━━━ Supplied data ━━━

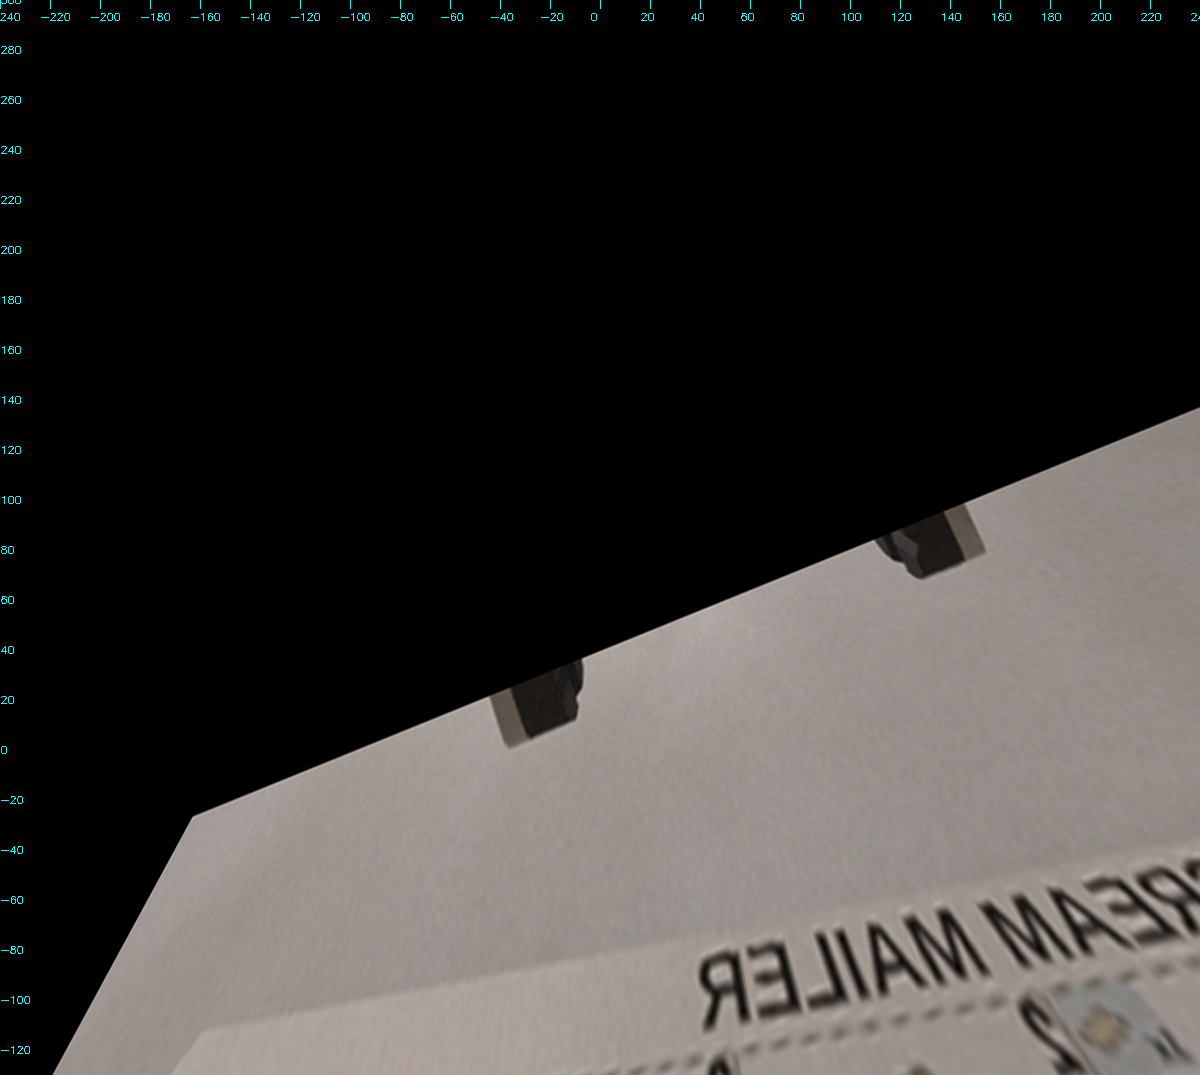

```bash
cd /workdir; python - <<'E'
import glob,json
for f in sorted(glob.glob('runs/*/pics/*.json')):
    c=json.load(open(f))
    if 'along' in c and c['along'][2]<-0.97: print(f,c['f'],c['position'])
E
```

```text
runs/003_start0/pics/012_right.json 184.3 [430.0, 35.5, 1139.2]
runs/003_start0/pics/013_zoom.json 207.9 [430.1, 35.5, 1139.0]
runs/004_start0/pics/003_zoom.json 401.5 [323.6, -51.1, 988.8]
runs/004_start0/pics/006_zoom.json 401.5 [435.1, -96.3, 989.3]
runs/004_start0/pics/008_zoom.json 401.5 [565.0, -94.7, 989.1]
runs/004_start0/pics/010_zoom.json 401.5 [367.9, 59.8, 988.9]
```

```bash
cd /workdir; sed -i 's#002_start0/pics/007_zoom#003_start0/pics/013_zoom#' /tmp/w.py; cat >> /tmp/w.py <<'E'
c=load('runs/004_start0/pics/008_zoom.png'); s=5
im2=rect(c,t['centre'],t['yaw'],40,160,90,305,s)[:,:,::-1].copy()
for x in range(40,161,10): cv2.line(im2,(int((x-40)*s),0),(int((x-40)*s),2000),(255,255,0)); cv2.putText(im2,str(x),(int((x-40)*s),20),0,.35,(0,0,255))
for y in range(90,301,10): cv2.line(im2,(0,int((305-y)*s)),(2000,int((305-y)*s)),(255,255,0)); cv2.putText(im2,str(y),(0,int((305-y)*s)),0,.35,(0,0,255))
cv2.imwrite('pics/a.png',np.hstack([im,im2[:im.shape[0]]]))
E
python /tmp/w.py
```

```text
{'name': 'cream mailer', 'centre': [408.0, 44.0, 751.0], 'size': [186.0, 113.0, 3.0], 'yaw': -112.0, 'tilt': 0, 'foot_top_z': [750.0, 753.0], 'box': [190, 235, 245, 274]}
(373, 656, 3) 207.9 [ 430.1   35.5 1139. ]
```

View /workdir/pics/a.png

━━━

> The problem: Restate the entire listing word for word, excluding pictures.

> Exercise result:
```bash
cd /workdir; python - <<'E'
import glob,json
for f in sorted(glob.glob('runs/*/pics/*.json')):
    c=json.load(open(f))
    if 'along' in c and c['along'][2]<-0.97: print(f,c['f'],c['position'])
E
```

```text
runs/003_start0/pics/012_right.json 184.3 [430.0, 35.5, 1139.2]
runs/003_start0/pics/013_zoom.json 207.9 [430.1, 35.5, 1139.0]
runs/004_start0/pics/003_zoom.json 401.5 [323.6, -51.1, 988.8]
runs/004_start0/pics/006_zoom.json 401.5 [435.1, -96.3, 989.3]
runs/004_start0/pics/008_zoom.json 401.5 [565.0, -94.7, 989.1]
runs/004_start0/pics/010_zoom.json 401.5 [367.9, 59.8, 988.9]
```

```bash
cd /workdir; sed -i 's#002_start0/pics/007_zoom#003_start0/pics/013_zoom#' /tmp/w.py; cat >> /tmp/w.py <<'E'
c=load('runs/004_start0/pics/008_zoom.png'); s=5
im2=rect(c,t['centre'],t['yaw'],40,160,90,305,s)[:,:,::-1].copy()
for x in range(40,161,10): cv2.line(im2,(int((x-40)*s),0),(int((x-40)*s),2000),(255,255,0)); cv2.putText(im2,str(x),(int((x-40)*s),20),0,.35,(0,0,255))
for y in range(90,301,10): cv2.line(im2,(0,int((305-y)*s)),(2000,int((305-y)*s)),(255,255,0)); cv2.putText(im2,str(y),(0,int((305-y)*s)),0,.35,(0,0,255))
cv2.imwrite('pics/a.png',np.hstack([im,im2[:im.shape[0]]]))
E
python /tmp/w.py
```

```text
{'name': 'cream mailer', 'centre': [408.0, 44.0, 751.0], 'size': [186.0, 113.0, 3.0], 'yaw': -112.0, 'tilt': 0, 'foot_top_z': [750.0, 753.0], 'box': [190, 235, 245, 274]}
(373, 656, 3) 207.9 [ 430.1   35.5 1139. ]
```

View /workdir/pics/a.png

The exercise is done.